We have a 5 month old and a 9 week old as well as our "adult" dogs right now.
Managing by way of separation and time outs using the crate seems to work best for us so far.
The older puppy plays hard and the smaller one is a bit of a bitey squealer.
It's hard work playing referee. I don't think a muzzle would work as well or be as appropriate for a new puppy but general muzzle training is a good idea.
 

snowbunny

Administrator
I think the thing is, if you have the concern that your dog might hurt the puppy, then you just don't risk your dog being with the puppy in such a way as a muzzle would be necessary. I love Natalie's optimism that it will be OK, and experience from listening to most people who introduce puppies is that that is exactly the case. That even a grumpy dog will be appropriate in its level of telling off an obnoxious puppy. Nearly every time, this is true. I really though that Shadow would be great with a girl puppy. It shocked me that he wasn't. I know that this is very unusual behaviour from an adult dog towards a puppy, and so it is very unlikely that it would happen in your situation. But, also, because I've been through that, I am going to totally listen to any niggly voices in my head when it comes to the "what if"s.

Would I ever think about careful introductions with Luna with a puppy? Not in the slightest. She's a bloody rock star. Of course, I'd want to have situations where she can get away for space, but I don't think for a second that I would have to worry about the safety of the puppy with her. She has never - not once - even growled at another dog. And from someone that welcomes growling, that's not a brag. She's just the sweetest little dog.
But with the twins, yeah, there's always going to be the question. Even if not physical harm, are they going to scare the puppy? That isn't acceptable, either. And that means I need to be incredibly careful about introductions, and I'm not going to just chuck a muzzle on my (muzzle-trained) dogs and let them at it.
 
Thanks for the input everyone. I know I'm probably overthinking things- I know how Shamas is with the cats, he gets excited, and they don't appreciate his exuberance. Then again, they are cats..a puppy might actually LIKE having toys shoved in it's face??

I plan to have the puppy in a playpen in my daughter's room for much of the first two weeks, or in her arms(he's her puppy) and Shamas will be on a leash if in a position to get close. Baby gates are already in my Amazon cart, awaiting my order, to separate the rooms. Their four-footed first meetings will likely be when we walk them at the same time, so they will be busy with the business of walking.

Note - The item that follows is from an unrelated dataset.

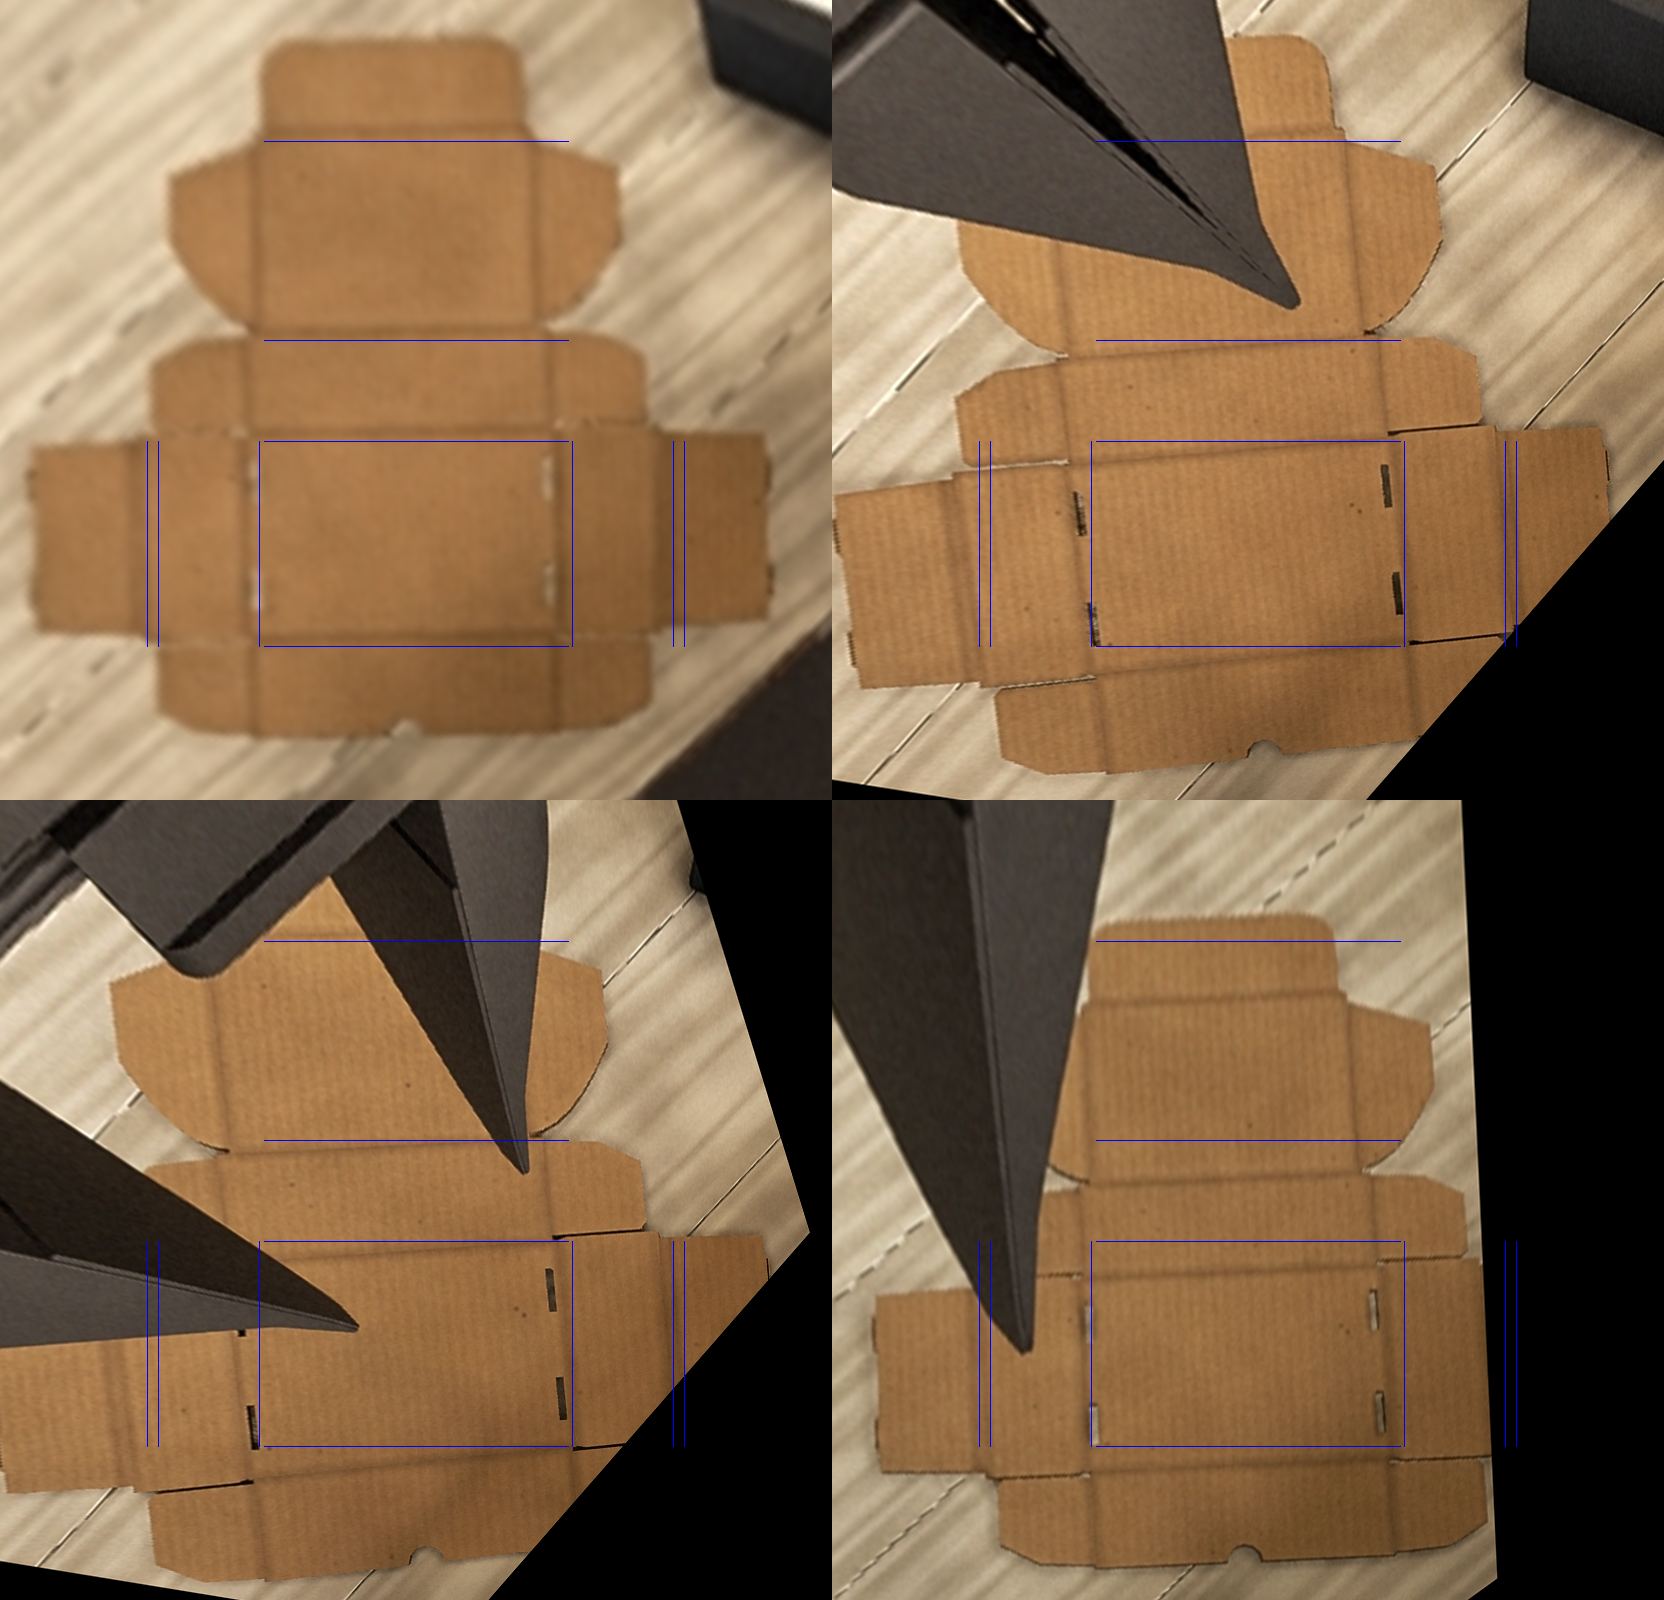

There will of course be plenty of scent-swapping, as the pup will use one of Shamas' old crates, that we've had in storage, and they will pee in the same yard. I've set aside a light leash for him, and a little collar too.

Pup will live in my daughter's room officially, just as Shamas lives in ours. when we are out, the dogs go in their own rooms.

I already know that Shamas' food will need to come up when puppy is out- that's one issue he does have...but Appollo will be fed in his own room. And balls. So no food or toys laying around. He's never bitten, but he does growl and chase off the Matt if he goes near his food or bones. Once he scuffled with Toby over a ball he'd been given. Water, not an issue- He'll take turns on the water bowl. He's also not possessive over his bed- Matt routinely sleeps in his crate, and Shamas just asks me to remove him at bedtime. Any other time he could care less.